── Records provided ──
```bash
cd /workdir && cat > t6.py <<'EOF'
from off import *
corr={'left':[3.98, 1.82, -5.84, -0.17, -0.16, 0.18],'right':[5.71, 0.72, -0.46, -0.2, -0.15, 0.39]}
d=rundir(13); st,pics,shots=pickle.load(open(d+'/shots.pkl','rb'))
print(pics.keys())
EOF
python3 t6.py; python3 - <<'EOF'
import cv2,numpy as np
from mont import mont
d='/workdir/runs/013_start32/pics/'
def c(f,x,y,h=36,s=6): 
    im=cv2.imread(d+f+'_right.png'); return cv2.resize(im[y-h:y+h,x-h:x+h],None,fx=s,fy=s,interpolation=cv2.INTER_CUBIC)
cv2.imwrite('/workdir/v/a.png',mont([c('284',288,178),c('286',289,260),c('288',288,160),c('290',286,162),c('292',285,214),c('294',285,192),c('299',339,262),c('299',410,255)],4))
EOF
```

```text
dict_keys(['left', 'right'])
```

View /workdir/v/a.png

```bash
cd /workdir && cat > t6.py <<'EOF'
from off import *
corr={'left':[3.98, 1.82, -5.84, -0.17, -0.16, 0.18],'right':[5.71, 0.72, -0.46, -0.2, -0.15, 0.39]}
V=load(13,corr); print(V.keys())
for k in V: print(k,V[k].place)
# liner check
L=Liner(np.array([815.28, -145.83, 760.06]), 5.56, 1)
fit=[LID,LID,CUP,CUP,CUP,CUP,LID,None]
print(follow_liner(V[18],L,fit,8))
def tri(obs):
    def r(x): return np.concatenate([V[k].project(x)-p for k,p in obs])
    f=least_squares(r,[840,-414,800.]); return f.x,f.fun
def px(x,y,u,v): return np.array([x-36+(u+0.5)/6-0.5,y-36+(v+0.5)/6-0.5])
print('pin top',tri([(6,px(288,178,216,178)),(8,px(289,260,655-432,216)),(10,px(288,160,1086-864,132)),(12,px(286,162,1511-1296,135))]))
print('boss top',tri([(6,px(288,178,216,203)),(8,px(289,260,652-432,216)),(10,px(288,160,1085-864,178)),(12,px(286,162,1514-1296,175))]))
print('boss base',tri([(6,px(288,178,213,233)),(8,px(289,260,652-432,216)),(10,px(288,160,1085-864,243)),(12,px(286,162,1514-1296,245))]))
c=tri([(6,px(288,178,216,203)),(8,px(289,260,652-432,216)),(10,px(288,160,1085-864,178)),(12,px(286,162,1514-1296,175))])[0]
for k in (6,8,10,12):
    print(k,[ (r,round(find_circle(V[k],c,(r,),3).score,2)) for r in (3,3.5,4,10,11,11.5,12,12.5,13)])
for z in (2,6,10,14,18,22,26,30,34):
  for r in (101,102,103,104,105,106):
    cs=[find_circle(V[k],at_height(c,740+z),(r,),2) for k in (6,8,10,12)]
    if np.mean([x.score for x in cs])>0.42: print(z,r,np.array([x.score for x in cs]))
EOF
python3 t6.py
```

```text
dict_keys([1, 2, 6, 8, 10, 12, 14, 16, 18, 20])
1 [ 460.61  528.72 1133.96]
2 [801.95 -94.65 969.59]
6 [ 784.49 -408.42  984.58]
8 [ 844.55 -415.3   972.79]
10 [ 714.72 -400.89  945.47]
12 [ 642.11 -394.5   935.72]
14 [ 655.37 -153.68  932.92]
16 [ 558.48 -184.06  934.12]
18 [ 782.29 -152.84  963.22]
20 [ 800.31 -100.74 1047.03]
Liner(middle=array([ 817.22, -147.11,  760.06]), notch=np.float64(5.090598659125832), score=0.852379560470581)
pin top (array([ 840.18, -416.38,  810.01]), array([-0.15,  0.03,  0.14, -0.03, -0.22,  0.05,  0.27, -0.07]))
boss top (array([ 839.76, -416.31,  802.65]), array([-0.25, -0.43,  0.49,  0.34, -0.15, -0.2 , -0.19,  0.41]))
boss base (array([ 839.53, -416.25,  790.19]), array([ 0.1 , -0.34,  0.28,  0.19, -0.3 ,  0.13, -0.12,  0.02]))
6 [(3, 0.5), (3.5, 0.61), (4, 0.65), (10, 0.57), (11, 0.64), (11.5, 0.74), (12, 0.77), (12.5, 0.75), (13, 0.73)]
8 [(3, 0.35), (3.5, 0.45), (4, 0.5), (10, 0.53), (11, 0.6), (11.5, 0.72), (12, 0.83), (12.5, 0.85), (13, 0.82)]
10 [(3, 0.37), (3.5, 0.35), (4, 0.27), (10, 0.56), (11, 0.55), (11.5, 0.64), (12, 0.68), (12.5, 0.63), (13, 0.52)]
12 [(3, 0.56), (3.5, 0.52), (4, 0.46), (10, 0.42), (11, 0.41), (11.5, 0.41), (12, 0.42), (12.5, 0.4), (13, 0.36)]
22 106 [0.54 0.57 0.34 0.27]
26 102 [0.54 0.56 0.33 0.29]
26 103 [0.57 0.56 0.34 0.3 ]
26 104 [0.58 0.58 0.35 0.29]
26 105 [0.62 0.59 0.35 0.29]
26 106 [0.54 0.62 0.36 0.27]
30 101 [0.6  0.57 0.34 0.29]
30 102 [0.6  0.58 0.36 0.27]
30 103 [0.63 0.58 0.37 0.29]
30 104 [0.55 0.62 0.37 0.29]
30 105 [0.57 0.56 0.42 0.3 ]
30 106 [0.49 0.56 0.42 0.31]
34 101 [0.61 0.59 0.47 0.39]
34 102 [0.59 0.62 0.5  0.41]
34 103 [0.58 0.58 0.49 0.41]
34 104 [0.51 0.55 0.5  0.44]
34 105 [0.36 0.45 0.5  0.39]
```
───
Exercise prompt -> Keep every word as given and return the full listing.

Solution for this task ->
```bash
cd /workdir && cat > t6.py <<'EOF'
from off import *
corr={'left':[3.98, 1.82, -5.84, -0.17, -0.16, 0.18],'right':[5.71, 0.72, -0.46, -0.2, -0.15, 0.39]}
d=rundir(13); st,pics,shots=pickle.load(open(d+'/shots.pkl','rb'))
print(pics.keys())
EOF
python3 t6.py; python3 - <<'EOF'
import cv2,numpy as np
from mont import mont
d='/workdir/runs/013_start32/pics/'
def c(f,x,y,h=36,s=6): 
    im=cv2.imread(d+f+'_right.png'); return cv2.resize(im[y-h:y+h,x-h:x+h],None,fx=s,fy=s,interpolation=cv2.INTER_CUBIC)
cv2.imwrite('/workdir/v/a.png',mont([c('284',288,178),c('286',289,260),c('288',288,160),c('290',286,162),c('292',285,214),c('294',285,192),c('299',339,262),c('299',410,255)],4))
EOF
```

```text
dict_keys(['left', 'right'])
```

View /workdir/v/a.png

```bash
cd /workdir && cat > t6.py <<'EOF'
from off import *
corr={'left':[3.98, 1.82, -5.84, -0.17, -0.16, 0.18],'right':[5.71, 0.72, -0.46, -0.2, -0.15, 0.39]}
V=load(13,corr); print(V.keys())
for k in V: print(k,V[k].place)
# liner check
L=Liner(np.array([815.28, -145.83, 760.06]), 5.56, 1)
fit=[LID,LID,CUP,CUP,CUP,CUP,LID,None]
print(follow_liner(V[18],L,fit,8))
def tri(obs):
    def r(x): return np.concatenate([V[k].project(x)-p for k,p in obs])
    f=least_squares(r,[840,-414,800.]); return f.x,f.fun
def px(x,y,u,v): return np.array([x-36+(u+0.5)/6-0.5,y-36+(v+0.5)/6-0.5])
print('pin top',tri([(6,px(288,178,216,178)),(8,px(289,260,655-432,216)),(10,px(288,160,1086-864,132)),(12,px(286,162,1511-1296,135))]))
print('boss top',tri([(6,px(288,178,216,203)),(8,px(289,260,652-432,216)),(10,px(288,160,1085-864,178)),(12,px(286,162,1514-1296,175))]))
print('boss base',tri([(6,px(288,178,213,233)),(8,px(289,260,652-432,216)),(10,px(288,160,1085-864,243)),(12,px(286,162,1514-1296,245))]))
c=tri([(6,px(288,178,216,203)),(8,px(289,260,652-432,216)),(10,px(288,160,1085-864,178)),(12,px(286,162,1514-1296,175))])[0]
for k in (6,8,10,12):
    print(k,[ (r,round(find_circle(V[k],c,(r,),3).score,2)) for r in (3,3.5,4,10,11,11.5,12,12.5,13)])
for z in (2,6,10,14,18,22,26,30,34):
  for r in (101,102,103,104,105,106):
    cs=[find_circle(V[k],at_height(c,740+z),(r,),2) for k in (6,8,10,12)]
    if np.mean([x.score for x in cs])>0.42: print(z,r,np.array([x.score for x in cs]))
EOF
python3 t6.py
```

```text
dict_keys([1, 2, 6, 8, 10, 12, 14, 16, 18, 20])
1 [ 460.61  528.72 1133.96]
2 [801.95 -94.65 969.59]
6 [ 784.49 -408.42  984.58]
8 [ 844.55 -415.3   972.79]
10 [ 714.72 -400.89  945.47]
12 [ 642.11 -394.5   935.72]
14 [ 655.37 -153.68  932.92]
16 [ 558.48 -184.06  934.12]
18 [ 782.29 -152.84  963.22]
20 [ 800.31 -100.74 1047.03]
Liner(middle=array([ 817.22, -147.11,  760.06]), notch=np.float64(5.090598659125832), score=0.852379560470581)
pin top (array([ 840.18, -416.38,  810.01]), array([-0.15,  0.03,  0.14, -0.03, -0.22,  0.05,  0.27, -0.07]))
boss top (array([ 839.76, -416.31,  802.65]), array([-0.25, -0.43,  0.49,  0.34, -0.15, -0.2 , -0.19,  0.41]))
boss base (array([ 839.53, -416.25,  790.19]), array([ 0.1 , -0.34,  0.28,  0.19, -0.3 ,  0.13, -0.12,  0.02]))
6 [(3, 0.5), (3.5, 0.61), (4, 0.65), (10, 0.57), (11, 0.64), (11.5, 0.74), (12, 0.77), (12.5, 0.75), (13, 0.73)]
8 [(3, 0.35), (3.5, 0.45), (4, 0.5), (10, 0.53), (11, 0.6), (11.5, 0.72), (12, 0.83), (12.5, 0.85), (13, 0.82)]
10 [(3, 0.37), (3.5, 0.35), (4, 0.27), (10, 0.56), (11, 0.55), (11.5, 0.64), (12, 0.68), (12.5, 0.63), (13, 0.52)]
12 [(3, 0.56), (3.5, 0.52), (4, 0.46), (10, 0.42), (11, 0.41), (11.5, 0.41), (12, 0.42), (12.5, 0.4), (13, 0.36)]
22 106 [0.54 0.57 0.34 0.27]
26 102 [0.54 0.56 0.33 0.29]
26 103 [0.57 0.56 0.34 0.3 ]
26 104 [0.58 0.58 0.35 0.29]
26 105 [0.62 0.59 0.35 0.29]
26 106 [0.54 0.62 0.36 0.27]
30 101 [0.6  0.57 0.34 0.29]
30 102 [0.6  0.58 0.36 0.27]
30 103 [0.63 0.58 0.37 0.29]
30 104 [0.55 0.62 0.37 0.29]
30 105 [0.57 0.56 0.42 0.3 ]
30 106 [0.49 0.56 0.42 0.31]
34 101 [0.61 0.59 0.47 0.39]
34 102 [0.59 0.62 0.5  0.41]
34 103 [0.58 0.58 0.49 0.41]
34 104 [0.51 0.55 0.5  0.44]
34 105 [0.36 0.45 0.5  0.39]
```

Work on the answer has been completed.